A powerful federal employment law, Title VII prohibits workplace discrimination. Title VII focuses on  lost opportunities including termination, lay off, reduction in benefits, reduction in pay rates, failure to promote when qualified, and other adverse employment actions.

However, not all inferior assignments or reduction rise to the level of an actionable adverse employment action:

Retaliation Under Title VII

Retaliation is a lower standard than discrimination under Title VII as the inquiry is whether the employer dissuaded you form making or assisting other to make a claim of discrimination.

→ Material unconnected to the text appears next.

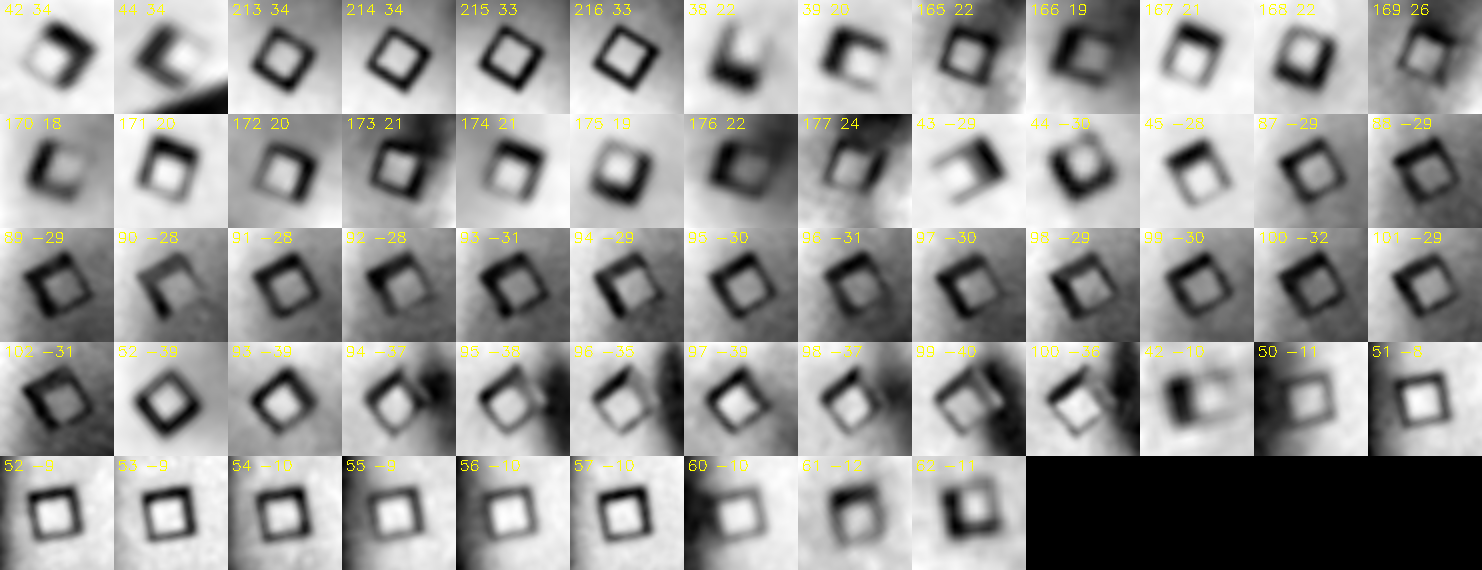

Under FEHA, adverse employment actions include  (1) placing you on administrative leave, (2) failing or refusing to promote; (3) arbitrary or unjustified negative performance evaluations and review; (4) changing job assignments in a manner that has adverse consequences’ (5) reducing your schedule work hours; and (6) other employer conduct that is reasonably likely to reduce or impairs your prospects to advance or be promoted.

Hostile Workplace

FEA prohibits  work environment where pervasive offensive or discriminatory behavior is tolerated or accepted especially when the bad behavior (bullying, harassment, slurs, etc.) interferes or prevents you from  fulfilling your job duties.